Menyikapi hal ini, pihaknya sudah melapor kepada kepala Bina Marga Dinas Pekerjaan Umum dan Penataan Ruang (DPUPR) Kubar. Padahal, Pemkab Kubar sejak 2021–2023 sudah mengucurkan dana belasan miliar.

Sarannya, membuatkan laporan titik mana saja yang masih terendam banjir. “Memang ada pernyataan dari pihak DPUPR Kubar akan ada biaya peningkatan jalan lagi pada tahun anggaran 2024 ini,” terangnya.

Hal ini dibenarkan anggota DPRD Kubar Yono Rustanto Gamas. Anggota DPRD dari Partai Hanura Kubar tersebut menyebutkan, pembiayaan peningkatan jalan akses ke Muara Beloan ditingkatkan lagi pada tahun anggaran 2024.

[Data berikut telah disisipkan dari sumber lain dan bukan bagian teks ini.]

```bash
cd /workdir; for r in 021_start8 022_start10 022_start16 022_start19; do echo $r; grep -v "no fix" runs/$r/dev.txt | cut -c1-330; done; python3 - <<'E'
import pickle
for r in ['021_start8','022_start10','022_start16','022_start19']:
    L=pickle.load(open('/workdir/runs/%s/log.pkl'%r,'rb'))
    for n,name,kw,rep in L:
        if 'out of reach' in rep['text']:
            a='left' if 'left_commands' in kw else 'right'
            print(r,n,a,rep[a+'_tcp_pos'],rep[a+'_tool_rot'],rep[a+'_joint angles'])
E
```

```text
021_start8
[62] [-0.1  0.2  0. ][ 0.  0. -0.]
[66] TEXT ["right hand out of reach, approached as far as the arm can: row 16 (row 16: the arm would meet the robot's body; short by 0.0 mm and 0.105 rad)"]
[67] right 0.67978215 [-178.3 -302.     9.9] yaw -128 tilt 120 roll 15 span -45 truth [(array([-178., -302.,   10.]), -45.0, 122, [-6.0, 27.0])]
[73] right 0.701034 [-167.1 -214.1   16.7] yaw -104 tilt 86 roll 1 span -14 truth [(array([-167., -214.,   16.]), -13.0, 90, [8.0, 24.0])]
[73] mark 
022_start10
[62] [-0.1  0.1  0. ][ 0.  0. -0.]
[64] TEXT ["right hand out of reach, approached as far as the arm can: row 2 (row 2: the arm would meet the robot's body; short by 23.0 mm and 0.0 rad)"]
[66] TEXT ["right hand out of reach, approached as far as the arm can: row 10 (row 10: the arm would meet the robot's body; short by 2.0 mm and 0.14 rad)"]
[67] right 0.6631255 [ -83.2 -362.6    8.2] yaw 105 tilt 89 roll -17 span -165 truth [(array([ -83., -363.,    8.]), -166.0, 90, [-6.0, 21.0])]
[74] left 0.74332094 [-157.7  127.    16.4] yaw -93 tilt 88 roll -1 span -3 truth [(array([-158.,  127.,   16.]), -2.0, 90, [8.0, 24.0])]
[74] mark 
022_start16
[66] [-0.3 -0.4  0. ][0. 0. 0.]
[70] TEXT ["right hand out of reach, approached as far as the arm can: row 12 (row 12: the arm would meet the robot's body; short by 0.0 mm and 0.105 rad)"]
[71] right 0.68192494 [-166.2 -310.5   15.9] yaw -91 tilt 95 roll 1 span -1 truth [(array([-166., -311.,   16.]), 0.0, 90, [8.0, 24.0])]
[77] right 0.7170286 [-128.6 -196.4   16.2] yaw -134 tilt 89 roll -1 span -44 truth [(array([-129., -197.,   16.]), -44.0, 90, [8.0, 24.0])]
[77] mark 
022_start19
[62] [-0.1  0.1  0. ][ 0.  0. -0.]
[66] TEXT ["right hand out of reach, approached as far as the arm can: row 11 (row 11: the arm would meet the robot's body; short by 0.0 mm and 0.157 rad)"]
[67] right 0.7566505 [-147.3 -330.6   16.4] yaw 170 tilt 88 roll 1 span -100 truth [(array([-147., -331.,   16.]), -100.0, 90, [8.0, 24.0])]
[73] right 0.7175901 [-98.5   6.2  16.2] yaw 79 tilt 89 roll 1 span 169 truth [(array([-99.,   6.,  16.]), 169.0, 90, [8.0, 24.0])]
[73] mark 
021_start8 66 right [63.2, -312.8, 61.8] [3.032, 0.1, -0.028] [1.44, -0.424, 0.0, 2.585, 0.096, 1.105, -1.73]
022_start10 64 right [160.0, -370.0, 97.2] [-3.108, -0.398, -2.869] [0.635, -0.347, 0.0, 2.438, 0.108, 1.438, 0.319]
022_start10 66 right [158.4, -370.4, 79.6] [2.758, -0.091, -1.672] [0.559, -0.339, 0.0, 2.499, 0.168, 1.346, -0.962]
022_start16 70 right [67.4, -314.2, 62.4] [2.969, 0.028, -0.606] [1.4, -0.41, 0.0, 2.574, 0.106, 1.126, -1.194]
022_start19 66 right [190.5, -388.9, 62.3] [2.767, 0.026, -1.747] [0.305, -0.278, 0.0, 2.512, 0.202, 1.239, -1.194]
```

Seyogianya sekitar Rp 5 miliar, namun telah ditambah menjadi 5 miliar, sehingga totalnya Rp 10 miliar. Dana ini gabungan dari Pemkab Kubar dan dana pokok pikiran (pokir) dari Yono Rustanto Gamas.

“Saya sudah bertemu Pak Bupati Kubar FX Yapan. Disarankan Pak Bupati agar dana pokir khusus dari saya (Yono Rustanto Gamas) untuk difokuskan peningkatan jalan di Muara Beloan,” kata Tanto, panggilan akrab Yono Rustanto Gamas.

Alasan bupati lebih memerhatikan Muara Beloan, lanjut dia, karena sebagai kampung ikan. Di samping itu, Muara Beloan telah dikembangkan menjadi kampung wisata. Sebab, akses jalan sangat penting agar hasil tangkapan ikan bisa dijual lebih menguntungkan ke pasar di ibu kota kabupaten.

Selain itu, para pengunjung mudah berwisata ke Muara Beloan. “Intinya, akses jalan memang harus diutamakan dibangun. Setelah peningkatan jalan aman dari banjir akan dilanjutkan dengan semenisasi,” pungkasnya. (luk/kri/k16)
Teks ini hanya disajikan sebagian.